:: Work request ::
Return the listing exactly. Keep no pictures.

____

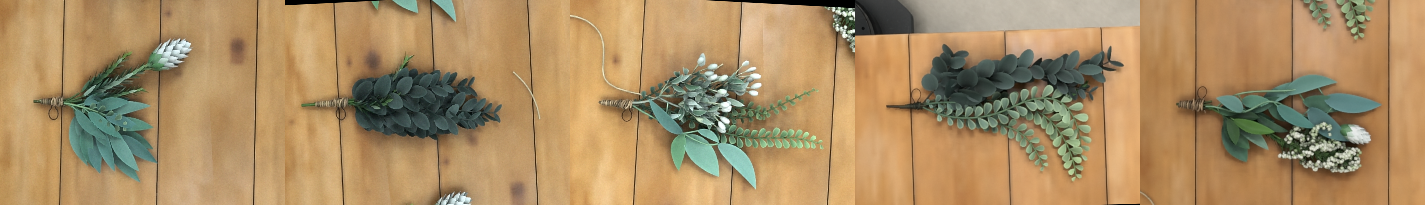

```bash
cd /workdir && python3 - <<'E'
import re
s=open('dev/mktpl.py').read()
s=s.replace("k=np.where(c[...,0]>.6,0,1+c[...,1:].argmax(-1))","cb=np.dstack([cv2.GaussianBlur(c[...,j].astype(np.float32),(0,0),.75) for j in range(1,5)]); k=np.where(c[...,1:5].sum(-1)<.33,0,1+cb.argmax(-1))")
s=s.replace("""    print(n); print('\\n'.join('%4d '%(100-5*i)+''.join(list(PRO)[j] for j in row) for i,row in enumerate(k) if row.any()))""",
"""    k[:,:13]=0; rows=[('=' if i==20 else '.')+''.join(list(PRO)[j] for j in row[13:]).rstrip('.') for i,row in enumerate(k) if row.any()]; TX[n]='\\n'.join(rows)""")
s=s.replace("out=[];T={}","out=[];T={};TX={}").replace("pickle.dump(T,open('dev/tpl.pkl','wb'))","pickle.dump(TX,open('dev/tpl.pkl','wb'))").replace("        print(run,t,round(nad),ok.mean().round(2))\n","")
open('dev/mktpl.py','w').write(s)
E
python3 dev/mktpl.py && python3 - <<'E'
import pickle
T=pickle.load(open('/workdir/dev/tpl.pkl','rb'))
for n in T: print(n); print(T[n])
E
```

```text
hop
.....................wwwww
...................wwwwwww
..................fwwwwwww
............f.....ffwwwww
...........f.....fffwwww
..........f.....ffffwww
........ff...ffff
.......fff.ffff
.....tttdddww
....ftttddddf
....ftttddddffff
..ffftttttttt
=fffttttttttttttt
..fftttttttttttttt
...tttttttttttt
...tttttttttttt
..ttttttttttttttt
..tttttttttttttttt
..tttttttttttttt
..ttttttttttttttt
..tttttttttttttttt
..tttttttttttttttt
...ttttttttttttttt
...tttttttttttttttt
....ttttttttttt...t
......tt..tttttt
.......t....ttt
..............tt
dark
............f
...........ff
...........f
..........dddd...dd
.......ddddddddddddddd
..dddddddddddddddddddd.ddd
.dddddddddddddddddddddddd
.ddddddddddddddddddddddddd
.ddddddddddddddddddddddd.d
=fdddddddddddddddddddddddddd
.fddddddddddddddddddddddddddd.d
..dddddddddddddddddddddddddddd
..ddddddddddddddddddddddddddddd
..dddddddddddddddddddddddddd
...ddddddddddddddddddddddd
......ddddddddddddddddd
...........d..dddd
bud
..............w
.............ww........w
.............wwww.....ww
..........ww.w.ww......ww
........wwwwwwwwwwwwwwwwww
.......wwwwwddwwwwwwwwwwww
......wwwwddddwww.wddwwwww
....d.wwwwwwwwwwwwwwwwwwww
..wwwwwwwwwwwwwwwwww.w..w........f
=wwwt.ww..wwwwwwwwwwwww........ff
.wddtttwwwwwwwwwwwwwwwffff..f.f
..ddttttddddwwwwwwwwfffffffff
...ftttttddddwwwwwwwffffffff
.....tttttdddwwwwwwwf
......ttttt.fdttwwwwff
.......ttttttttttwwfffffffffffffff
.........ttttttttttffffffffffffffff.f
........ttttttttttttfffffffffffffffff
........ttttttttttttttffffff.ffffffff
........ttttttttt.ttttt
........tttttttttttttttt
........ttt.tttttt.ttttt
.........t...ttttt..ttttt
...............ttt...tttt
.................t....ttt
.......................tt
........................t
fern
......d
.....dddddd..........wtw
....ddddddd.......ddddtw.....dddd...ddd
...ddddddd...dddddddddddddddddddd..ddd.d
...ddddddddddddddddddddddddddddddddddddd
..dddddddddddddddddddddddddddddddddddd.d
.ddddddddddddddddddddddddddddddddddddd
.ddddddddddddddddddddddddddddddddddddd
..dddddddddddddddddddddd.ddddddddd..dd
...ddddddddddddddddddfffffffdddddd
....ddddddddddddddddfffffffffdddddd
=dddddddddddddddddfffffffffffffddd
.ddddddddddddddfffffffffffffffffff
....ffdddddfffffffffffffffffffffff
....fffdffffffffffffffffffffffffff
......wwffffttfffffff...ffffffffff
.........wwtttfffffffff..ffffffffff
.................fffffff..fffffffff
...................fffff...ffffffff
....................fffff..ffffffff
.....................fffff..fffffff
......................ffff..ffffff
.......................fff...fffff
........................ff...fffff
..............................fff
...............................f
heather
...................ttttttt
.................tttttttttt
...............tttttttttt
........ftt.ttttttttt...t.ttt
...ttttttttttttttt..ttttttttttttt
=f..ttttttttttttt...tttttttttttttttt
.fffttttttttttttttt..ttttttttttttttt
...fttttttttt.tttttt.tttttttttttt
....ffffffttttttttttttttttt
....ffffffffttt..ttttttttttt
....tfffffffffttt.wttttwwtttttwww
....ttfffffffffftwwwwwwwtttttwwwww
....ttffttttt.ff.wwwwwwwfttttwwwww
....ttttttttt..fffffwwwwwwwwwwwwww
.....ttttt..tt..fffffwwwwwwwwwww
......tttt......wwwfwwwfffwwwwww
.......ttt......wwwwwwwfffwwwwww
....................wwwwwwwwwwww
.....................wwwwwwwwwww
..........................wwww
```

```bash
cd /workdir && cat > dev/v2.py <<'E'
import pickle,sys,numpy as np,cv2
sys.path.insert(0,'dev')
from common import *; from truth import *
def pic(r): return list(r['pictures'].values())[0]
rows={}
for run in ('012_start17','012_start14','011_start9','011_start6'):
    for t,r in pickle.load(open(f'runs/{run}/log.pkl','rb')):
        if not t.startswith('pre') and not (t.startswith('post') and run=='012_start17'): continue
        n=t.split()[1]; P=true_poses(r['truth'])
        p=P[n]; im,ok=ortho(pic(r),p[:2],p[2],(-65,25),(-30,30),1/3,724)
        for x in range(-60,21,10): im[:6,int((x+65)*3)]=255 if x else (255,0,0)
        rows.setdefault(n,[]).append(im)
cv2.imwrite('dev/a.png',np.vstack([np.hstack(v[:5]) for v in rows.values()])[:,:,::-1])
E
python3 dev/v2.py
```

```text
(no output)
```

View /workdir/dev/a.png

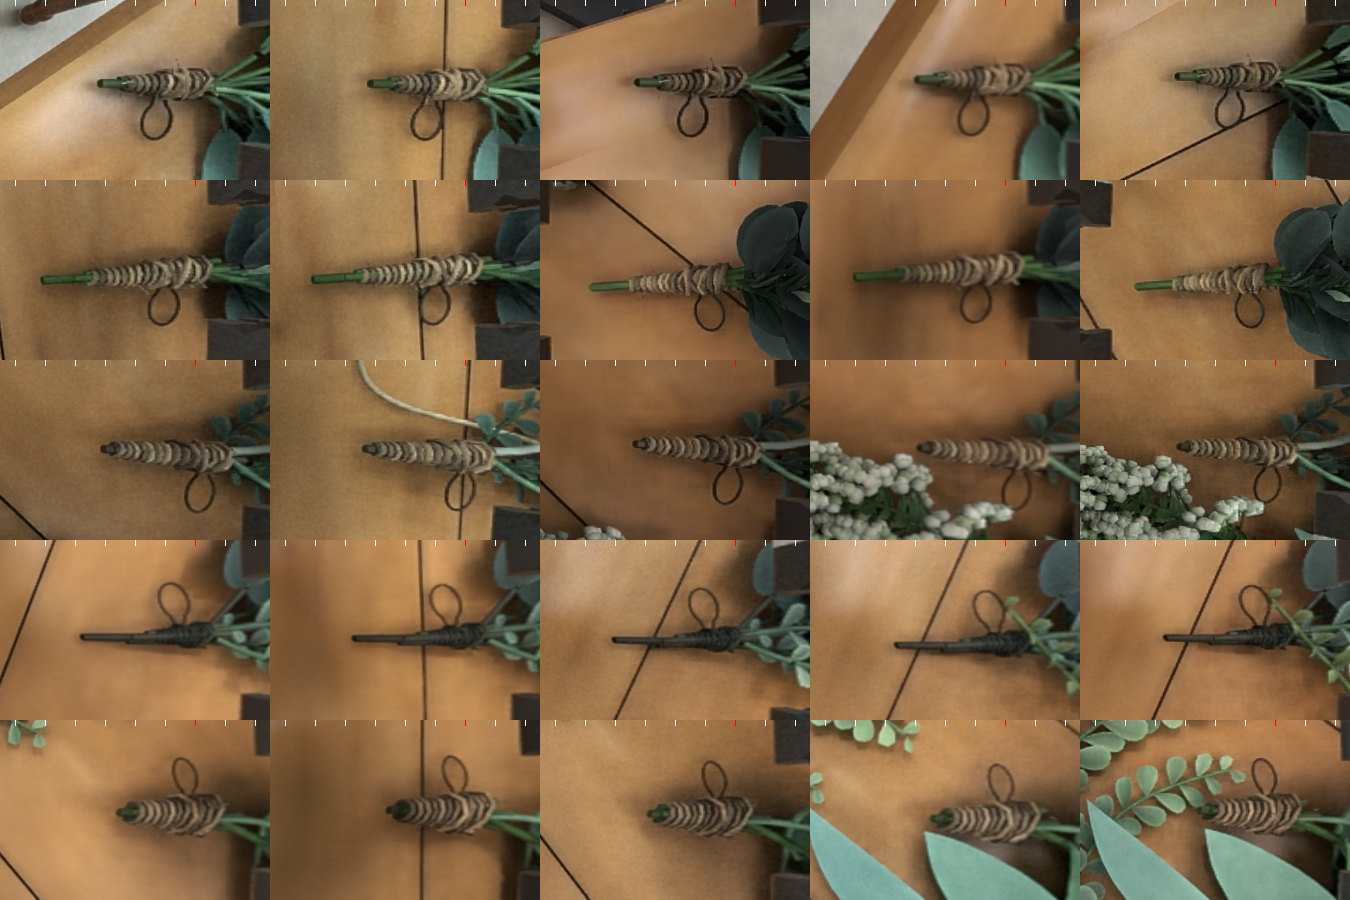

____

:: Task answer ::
```bash
cd /workdir && python3 - <<'E'
import re
s=open('dev/mktpl.py').read()
s=s.replace("k=np.where(c[...,0]>.6,0,1+c[...,1:].argmax(-1))","cb=np.dstack([cv2.GaussianBlur(c[...,j].astype(np.float32),(0,0),.75) for j in range(1,5)]); k=np.where(c[...,1:5].sum(-1)<.33,0,1+cb.argmax(-1))")
s=s.replace("""    print(n); print('\\n'.join('%4d '%(100-5*i)+''.join(list(PRO)[j] for j in row) for i,row in enumerate(k) if row.any()))""",
"""    k[:,:13]=0; rows=[('=' if i==20 else '.')+''.join(list(PRO)[j] for j in row[13:]).rstrip('.') for i,row in enumerate(k) if row.any()]; TX[n]='\\n'.join(rows)""")
s=s.replace("out=[];T={}","out=[];T={};TX={}").replace("pickle.dump(T,open('dev/tpl.pkl','wb'))","pickle.dump(TX,open('dev/tpl.pkl','wb'))").replace("        print(run,t,round(nad),ok.mean().round(2))\n","")
open('dev/mktpl.py','w').write(s)
E
python3 dev/mktpl.py && python3 - <<'E'
import pickle
T=pickle.load(open('/workdir/dev/tpl.pkl','rb'))
for n in T: print(n); print(T[n])
E
```

```text
hop
.....................wwwww
...................wwwwwww
..................fwwwwwww
............f.....ffwwwww
...........f.....fffwwww
..........f.....ffffwww
........ff...ffff
.......fff.ffff
.....tttdddww
....ftttddddf
....ftttddddffff
..ffftttttttt
=fffttttttttttttt
..fftttttttttttttt
...tttttttttttt
...tttttttttttt
..ttttttttttttttt
..tttttttttttttttt
..tttttttttttttt
..ttttttttttttttt
..tttttttttttttttt
..tttttttttttttttt
...ttttttttttttttt
...tttttttttttttttt
....ttttttttttt...t
......tt..tttttt
.......t....ttt
..............tt
dark
............f
...........ff
...........f
..........dddd...dd
.......ddddddddddddddd
..dddddddddddddddddddd.ddd
.dddddddddddddddddddddddd
.ddddddddddddddddddddddddd
.ddddddddddddddddddddddd.d
=fdddddddddddddddddddddddddd
.fddddddddddddddddddddddddddd.d
..dddddddddddddddddddddddddddd
..ddddddddddddddddddddddddddddd
..dddddddddddddddddddddddddd
...ddddddddddddddddddddddd
......ddddddddddddddddd
...........d..dddd
bud
..............w
.............ww........w
.............wwww.....ww
..........ww.w.ww......ww
........wwwwwwwwwwwwwwwwww
.......wwwwwddwwwwwwwwwwww
......wwwwddddwww.wddwwwww
....d.wwwwwwwwwwwwwwwwwwww
..wwwwwwwwwwwwwwwwww.w..w........f
=wwwt.ww..wwwwwwwwwwwww........ff
.wddtttwwwwwwwwwwwwwwwffff..f.f
..ddttttddddwwwwwwwwfffffffff
...ftttttddddwwwwwwwffffffff
.....tttttdddwwwwwwwf
......ttttt.fdttwwwwff
.......ttttttttttwwfffffffffffffff
.........ttttttttttffffffffffffffff.f
........ttttttttttttfffffffffffffffff
........ttttttttttttttffffff.ffffffff
........ttttttttt.ttttt
........tttttttttttttttt
........ttt.tttttt.ttttt
.........t...ttttt..ttttt
...............ttt...tttt
.................t....ttt
.......................tt
........................t
fern
......d
.....dddddd..........wtw
....ddddddd.......ddddtw.....dddd...ddd
...ddddddd...dddddddddddddddddddd..ddd.d
...ddddddddddddddddddddddddddddddddddddd
..dddddddddddddddddddddddddddddddddddd.d
.ddddddddddddddddddddddddddddddddddddd
.ddddddddddddddddddddddddddddddddddddd
..dddddddddddddddddddddd.ddddddddd..dd
...ddddddddddddddddddfffffffdddddd
....ddddddddddddddddfffffffffdddddd
=dddddddddddddddddfffffffffffffddd
.ddddddddddddddfffffffffffffffffff
....ffdddddfffffffffffffffffffffff
....fffdffffffffffffffffffffffffff
......wwffffttfffffff...ffffffffff
.........wwtttfffffffff..ffffffffff
.................fffffff..fffffffff
...................fffff...ffffffff
....................fffff..ffffffff
.....................fffff..fffffff
......................ffff..ffffff
.......................fff...fffff
........................ff...fffff
..............................fff
...............................f
heather
...................ttttttt
.................tttttttttt
...............tttttttttt
........ftt.ttttttttt...t.ttt
...ttttttttttttttt..ttttttttttttt
=f..ttttttttttttt...tttttttttttttttt
.fffttttttttttttttt..ttttttttttttttt
...fttttttttt.tttttt.tttttttttttt
....ffffffttttttttttttttttt
....ffffffffttt..ttttttttttt
....tfffffffffttt.wttttwwtttttwww
....ttfffffffffftwwwwwwwtttttwwwww
....ttffttttt.ff.wwwwwwwfttttwwwww
....ttttttttt..fffffwwwwwwwwwwwwww
.....ttttt..tt..fffffwwwwwwwwwww
......tttt......wwwfwwwfffwwwwww
.......ttt......wwwwwwwfffwwwwww
....................wwwwwwwwwwww
.....................wwwwwwwwwww
..........................wwww
```

```bash
cd /workdir && cat > dev/v2.py <<'E'
import pickle,sys,numpy as np,cv2
sys.path.insert(0,'dev')
from common import *; from truth import *
def pic(r): return list(r['pictures'].values())[0]
rows={}
for run in ('012_start17','012_start14','011_start9','011_start6'):
    for t,r in pickle.load(open(f'runs/{run}/log.pkl','rb')):
        if not t.startswith('pre') and not (t.startswith('post') and run=='012_start17'): continue
        n=t.split()[1]; P=true_poses(r['truth'])
        p=P[n]; im,ok=ortho(pic(r),p[:2],p[2],(-65,25),(-30,30),1/3,724)
        for x in range(-60,21,10): im[:6,int((x+65)*3)]=255 if x else (255,0,0)
        rows.setdefault(n,[]).append(im)
cv2.imwrite('dev/a.png',np.vstack([np.hstack(v[:5]) for v in rows.values()])[:,:,::-1])
E
python3 dev/v2.py
```

```text
(no output)
```

View /workdir/dev/a.png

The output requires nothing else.